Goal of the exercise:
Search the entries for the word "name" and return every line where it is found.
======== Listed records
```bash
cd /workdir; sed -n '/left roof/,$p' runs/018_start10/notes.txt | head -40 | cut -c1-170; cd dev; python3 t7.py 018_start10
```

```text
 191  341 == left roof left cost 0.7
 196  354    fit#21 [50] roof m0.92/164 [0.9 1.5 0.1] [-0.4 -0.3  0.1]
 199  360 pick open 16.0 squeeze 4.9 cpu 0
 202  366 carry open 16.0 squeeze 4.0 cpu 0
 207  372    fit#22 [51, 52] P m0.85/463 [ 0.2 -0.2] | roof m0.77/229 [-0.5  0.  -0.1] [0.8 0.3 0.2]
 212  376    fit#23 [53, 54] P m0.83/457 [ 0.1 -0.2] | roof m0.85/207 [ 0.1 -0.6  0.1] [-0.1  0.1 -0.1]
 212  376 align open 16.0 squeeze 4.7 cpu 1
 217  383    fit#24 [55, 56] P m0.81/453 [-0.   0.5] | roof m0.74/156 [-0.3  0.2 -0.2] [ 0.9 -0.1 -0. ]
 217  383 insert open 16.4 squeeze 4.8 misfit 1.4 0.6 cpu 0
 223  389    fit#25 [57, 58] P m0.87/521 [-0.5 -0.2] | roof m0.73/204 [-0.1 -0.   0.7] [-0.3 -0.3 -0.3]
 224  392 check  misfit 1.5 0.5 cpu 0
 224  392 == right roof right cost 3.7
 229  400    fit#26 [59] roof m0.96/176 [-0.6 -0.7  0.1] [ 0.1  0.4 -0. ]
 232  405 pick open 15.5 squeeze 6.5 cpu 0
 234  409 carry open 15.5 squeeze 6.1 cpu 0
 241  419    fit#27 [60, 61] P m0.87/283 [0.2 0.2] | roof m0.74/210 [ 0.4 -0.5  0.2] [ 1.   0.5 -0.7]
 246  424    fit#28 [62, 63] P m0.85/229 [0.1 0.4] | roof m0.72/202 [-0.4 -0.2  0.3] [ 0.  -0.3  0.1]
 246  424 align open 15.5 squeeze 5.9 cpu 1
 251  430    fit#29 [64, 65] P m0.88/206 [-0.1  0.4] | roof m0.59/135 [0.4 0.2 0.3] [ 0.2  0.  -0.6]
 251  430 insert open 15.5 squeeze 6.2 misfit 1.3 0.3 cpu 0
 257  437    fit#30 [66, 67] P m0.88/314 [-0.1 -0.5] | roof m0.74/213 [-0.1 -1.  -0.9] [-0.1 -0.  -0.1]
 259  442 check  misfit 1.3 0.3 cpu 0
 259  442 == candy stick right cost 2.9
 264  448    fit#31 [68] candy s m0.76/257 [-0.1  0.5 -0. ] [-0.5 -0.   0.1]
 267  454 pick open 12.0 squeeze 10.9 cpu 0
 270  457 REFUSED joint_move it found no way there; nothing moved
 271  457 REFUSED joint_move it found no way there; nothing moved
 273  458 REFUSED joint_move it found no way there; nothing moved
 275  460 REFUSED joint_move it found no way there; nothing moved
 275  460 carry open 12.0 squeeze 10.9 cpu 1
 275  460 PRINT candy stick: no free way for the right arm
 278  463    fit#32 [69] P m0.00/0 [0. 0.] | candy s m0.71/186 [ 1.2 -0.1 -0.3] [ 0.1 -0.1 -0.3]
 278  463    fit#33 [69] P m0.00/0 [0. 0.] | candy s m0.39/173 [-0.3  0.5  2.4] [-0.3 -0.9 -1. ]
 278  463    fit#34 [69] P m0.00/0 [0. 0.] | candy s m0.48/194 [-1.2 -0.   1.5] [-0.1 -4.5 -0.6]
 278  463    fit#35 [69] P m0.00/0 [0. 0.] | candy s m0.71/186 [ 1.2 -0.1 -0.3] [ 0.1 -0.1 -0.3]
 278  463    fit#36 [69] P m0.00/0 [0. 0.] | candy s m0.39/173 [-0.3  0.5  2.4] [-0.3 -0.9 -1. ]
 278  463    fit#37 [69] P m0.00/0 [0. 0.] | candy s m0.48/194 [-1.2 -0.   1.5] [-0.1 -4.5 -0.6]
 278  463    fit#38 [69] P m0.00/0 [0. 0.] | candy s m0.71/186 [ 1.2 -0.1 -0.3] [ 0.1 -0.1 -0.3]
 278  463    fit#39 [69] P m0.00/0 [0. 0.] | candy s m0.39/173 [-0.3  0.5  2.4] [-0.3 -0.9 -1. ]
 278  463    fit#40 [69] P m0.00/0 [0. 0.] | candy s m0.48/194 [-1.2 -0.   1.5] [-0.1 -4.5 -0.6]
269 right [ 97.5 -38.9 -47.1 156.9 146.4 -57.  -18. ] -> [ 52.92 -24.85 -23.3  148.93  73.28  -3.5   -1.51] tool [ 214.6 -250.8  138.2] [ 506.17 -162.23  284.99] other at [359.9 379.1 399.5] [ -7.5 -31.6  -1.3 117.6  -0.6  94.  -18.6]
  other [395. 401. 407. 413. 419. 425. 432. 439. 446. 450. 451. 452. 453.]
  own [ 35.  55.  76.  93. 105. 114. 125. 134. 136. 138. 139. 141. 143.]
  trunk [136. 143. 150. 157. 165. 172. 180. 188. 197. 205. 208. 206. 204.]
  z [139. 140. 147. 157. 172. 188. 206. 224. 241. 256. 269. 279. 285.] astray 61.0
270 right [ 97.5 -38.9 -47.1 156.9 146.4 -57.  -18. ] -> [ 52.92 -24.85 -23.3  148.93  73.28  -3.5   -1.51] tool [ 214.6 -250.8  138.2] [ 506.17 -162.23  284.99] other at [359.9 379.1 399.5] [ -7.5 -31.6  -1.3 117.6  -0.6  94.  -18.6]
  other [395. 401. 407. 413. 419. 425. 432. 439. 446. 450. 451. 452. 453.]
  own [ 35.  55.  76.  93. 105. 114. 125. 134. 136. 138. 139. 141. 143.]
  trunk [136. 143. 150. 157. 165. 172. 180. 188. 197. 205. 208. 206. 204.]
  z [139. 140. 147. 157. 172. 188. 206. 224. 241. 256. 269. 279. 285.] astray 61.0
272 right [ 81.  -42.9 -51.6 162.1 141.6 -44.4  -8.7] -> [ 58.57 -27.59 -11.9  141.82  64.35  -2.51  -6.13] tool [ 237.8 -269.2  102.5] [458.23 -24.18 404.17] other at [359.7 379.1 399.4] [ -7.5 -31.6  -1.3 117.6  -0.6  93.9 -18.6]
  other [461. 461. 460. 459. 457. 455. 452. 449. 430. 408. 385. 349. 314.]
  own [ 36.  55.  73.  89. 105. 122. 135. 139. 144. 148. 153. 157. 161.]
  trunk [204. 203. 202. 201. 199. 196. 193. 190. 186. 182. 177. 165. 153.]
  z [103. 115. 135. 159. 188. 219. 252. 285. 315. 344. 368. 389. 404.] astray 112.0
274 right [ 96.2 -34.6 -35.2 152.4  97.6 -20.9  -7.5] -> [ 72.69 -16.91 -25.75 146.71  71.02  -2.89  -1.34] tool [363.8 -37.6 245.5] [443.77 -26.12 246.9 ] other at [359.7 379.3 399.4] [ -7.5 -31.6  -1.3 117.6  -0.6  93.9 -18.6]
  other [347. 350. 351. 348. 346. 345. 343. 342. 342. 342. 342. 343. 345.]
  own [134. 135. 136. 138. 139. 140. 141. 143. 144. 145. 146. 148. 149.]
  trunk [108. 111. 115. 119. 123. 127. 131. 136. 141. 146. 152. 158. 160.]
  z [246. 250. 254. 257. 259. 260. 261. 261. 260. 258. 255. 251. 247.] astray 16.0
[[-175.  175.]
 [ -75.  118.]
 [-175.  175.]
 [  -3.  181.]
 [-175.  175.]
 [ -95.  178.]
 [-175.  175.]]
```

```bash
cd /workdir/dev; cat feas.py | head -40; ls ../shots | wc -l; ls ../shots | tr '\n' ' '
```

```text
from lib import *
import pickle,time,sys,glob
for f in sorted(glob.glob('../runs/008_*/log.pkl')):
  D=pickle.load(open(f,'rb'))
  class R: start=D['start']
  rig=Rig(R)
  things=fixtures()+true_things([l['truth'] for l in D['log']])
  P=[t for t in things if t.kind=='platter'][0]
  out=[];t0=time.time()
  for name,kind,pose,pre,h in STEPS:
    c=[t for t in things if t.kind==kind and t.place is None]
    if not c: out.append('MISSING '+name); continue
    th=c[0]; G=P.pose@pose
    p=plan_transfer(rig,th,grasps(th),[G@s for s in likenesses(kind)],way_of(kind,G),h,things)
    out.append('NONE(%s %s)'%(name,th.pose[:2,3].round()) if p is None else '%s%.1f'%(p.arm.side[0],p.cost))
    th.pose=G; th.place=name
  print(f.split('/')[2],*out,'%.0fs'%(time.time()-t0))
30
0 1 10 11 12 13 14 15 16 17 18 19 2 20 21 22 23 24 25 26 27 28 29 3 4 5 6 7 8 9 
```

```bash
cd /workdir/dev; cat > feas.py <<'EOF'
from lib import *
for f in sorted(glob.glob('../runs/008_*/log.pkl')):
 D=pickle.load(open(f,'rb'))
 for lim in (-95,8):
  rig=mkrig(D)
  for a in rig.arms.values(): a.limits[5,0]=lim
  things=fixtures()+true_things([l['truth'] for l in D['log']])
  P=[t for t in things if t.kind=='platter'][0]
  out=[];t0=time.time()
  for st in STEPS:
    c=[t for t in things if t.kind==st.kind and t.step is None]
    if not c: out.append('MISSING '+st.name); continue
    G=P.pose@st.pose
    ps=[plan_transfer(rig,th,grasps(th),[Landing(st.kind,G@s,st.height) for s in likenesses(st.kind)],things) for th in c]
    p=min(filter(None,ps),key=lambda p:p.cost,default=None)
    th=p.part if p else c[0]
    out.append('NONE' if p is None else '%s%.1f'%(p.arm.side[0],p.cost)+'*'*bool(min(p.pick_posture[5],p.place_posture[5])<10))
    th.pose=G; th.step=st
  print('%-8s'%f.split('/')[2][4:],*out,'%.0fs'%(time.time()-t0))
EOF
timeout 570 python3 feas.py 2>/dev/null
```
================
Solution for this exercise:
  for name,kind,pose,pre,h in STEPS:
    if not c: out.append('MISSING '+name); continue
    out.append('NONE(%s %s)'%(name,th.pose[:2,3].round()) if p is None else '%s%.1f'%(p.arm.side[0],p.cost))
    th.pose=G; th.place=name
    if not c: out.append('MISSING '+st.name); continue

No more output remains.